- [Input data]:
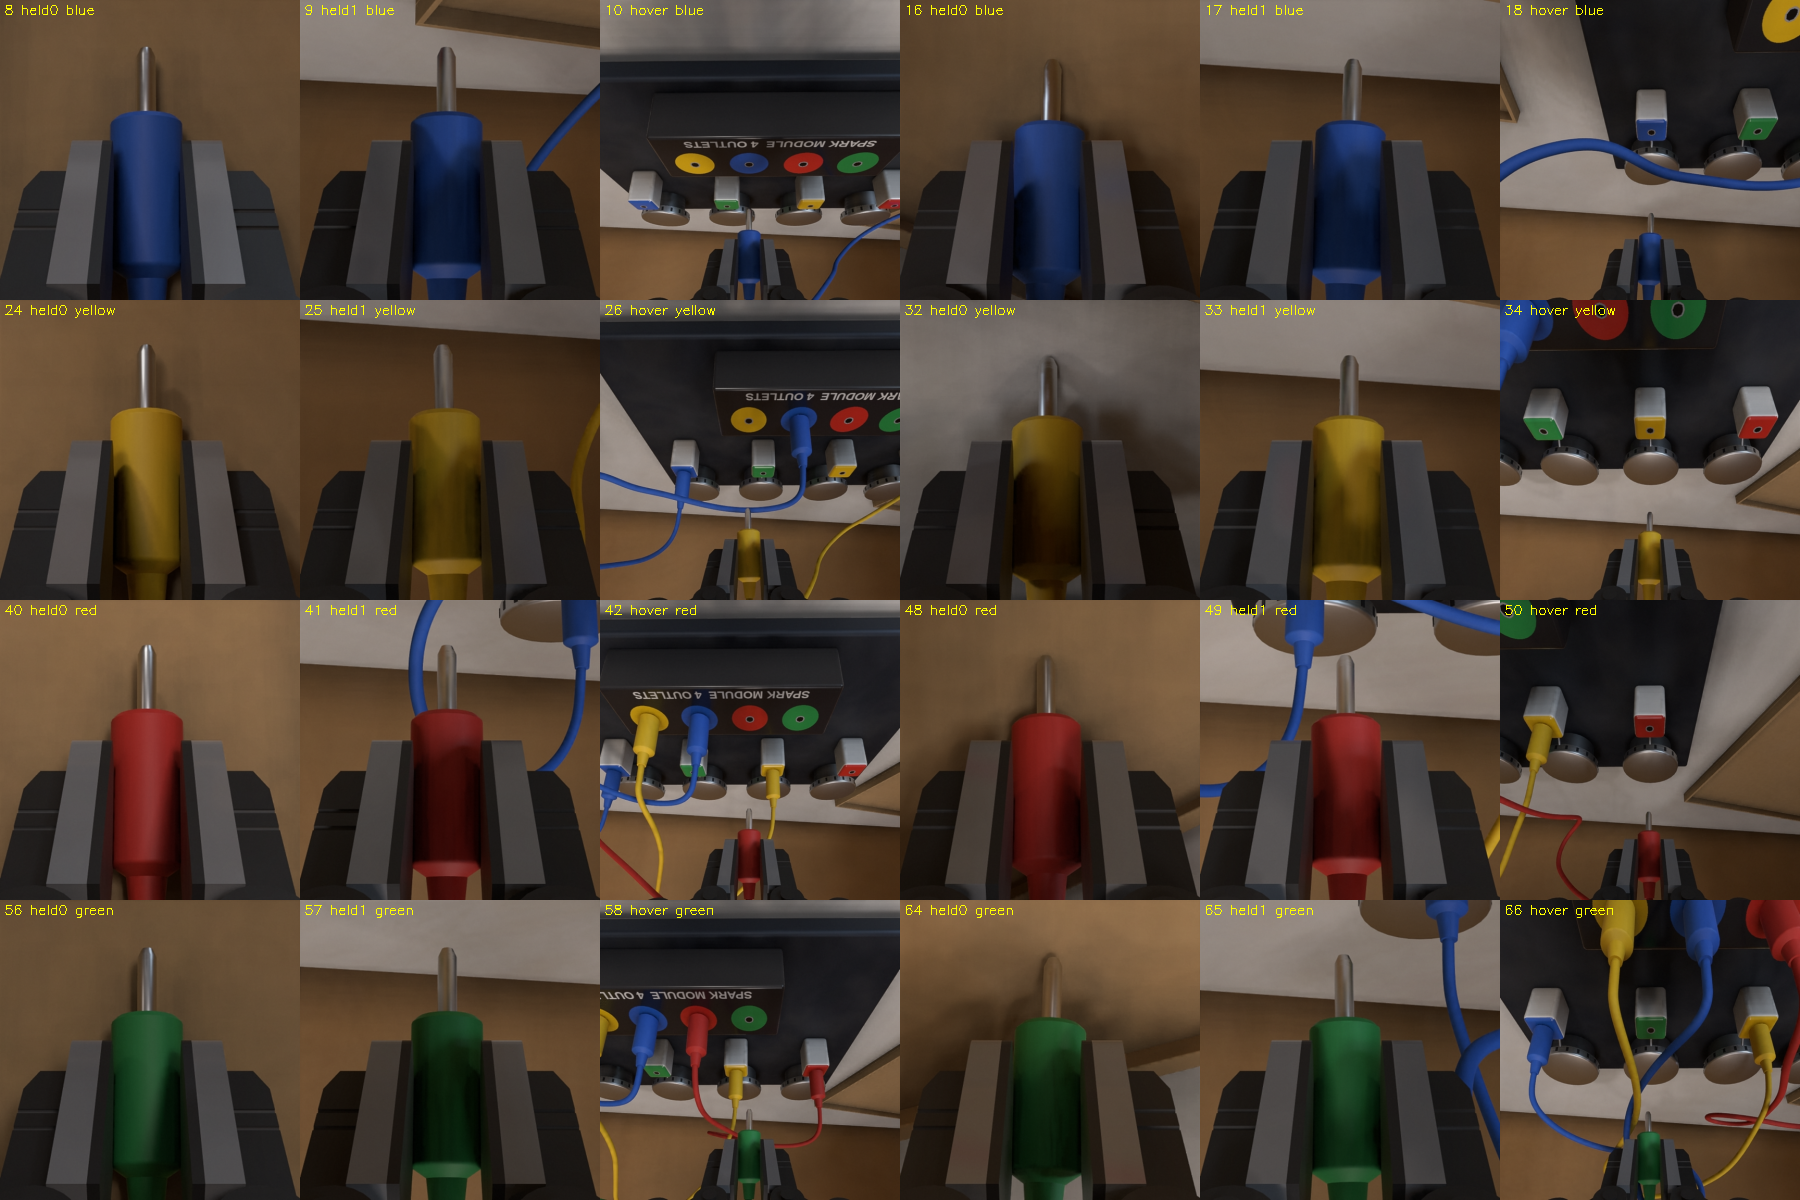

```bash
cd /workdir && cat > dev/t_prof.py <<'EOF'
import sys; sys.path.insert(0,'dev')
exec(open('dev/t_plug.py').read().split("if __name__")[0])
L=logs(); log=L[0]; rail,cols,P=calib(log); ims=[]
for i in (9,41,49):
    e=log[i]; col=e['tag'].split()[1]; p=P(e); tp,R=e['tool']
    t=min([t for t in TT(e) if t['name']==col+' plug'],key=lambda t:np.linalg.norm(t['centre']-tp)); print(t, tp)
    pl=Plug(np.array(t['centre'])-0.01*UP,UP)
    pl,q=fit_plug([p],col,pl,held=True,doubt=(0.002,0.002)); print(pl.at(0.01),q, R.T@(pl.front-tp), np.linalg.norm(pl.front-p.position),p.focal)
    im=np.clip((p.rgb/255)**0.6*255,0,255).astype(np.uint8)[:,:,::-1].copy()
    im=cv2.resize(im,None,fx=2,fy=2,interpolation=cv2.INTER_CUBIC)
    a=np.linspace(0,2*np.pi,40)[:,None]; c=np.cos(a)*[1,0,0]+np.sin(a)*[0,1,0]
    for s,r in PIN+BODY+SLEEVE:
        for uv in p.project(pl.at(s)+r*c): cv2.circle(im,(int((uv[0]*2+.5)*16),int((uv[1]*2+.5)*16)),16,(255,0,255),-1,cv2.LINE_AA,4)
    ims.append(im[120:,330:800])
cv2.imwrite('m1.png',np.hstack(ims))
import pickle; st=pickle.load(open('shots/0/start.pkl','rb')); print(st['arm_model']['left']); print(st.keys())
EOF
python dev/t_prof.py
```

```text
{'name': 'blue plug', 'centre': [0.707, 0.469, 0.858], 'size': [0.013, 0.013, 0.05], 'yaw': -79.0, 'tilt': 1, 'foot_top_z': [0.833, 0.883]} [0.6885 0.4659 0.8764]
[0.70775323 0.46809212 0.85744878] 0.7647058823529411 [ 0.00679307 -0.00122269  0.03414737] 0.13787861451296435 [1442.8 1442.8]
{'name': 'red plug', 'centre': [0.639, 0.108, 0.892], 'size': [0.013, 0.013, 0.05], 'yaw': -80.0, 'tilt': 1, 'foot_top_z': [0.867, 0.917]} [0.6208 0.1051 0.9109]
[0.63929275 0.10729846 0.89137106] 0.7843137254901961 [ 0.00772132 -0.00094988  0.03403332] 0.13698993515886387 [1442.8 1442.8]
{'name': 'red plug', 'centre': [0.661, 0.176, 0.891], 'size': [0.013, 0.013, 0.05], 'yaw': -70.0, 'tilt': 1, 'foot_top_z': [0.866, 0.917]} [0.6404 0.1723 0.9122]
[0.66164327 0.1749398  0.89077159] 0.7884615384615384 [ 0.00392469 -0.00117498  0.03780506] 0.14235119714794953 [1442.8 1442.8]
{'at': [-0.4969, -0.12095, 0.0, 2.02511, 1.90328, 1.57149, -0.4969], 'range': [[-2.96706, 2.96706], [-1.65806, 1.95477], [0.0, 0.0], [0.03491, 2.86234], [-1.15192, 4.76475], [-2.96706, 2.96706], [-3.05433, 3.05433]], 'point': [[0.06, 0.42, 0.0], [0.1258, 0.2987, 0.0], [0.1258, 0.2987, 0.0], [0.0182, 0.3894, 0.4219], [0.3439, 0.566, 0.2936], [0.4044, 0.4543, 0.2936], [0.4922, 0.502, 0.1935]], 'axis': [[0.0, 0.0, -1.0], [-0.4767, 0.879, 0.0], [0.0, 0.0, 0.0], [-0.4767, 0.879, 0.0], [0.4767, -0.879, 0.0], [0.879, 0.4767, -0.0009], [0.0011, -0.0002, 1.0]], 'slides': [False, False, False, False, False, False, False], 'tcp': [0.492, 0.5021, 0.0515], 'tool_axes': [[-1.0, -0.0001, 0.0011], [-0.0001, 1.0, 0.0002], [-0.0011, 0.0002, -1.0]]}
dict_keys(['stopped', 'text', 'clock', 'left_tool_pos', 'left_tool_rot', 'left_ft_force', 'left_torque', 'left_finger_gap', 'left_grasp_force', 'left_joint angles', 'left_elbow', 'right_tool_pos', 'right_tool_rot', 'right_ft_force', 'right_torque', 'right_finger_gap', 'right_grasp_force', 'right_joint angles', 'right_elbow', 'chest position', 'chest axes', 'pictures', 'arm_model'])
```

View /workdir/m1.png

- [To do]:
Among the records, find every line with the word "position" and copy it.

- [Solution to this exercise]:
    pl,q=fit_plug([p],col,pl,held=True,doubt=(0.002,0.002)); print(pl.at(0.01),q, R.T@(pl.front-tp), np.linalg.norm(pl.front-p.position),p.focal)
dict_keys(['stopped', 'text', 'clock', 'left_tool_pos', 'left_tool_rot', 'left_ft_force', 'left_torque', 'left_finger_gap', 'left_grasp_force', 'left_joint angles', 'left_elbow', 'right_tool_pos', 'right_tool_rot', 'right_ft_force', 'right_torque', 'right_finger_gap', 'right_grasp_force', 'right_joint angles', 'right_elbow', 'chest position', 'chest axes', 'pictures', 'arm_model'])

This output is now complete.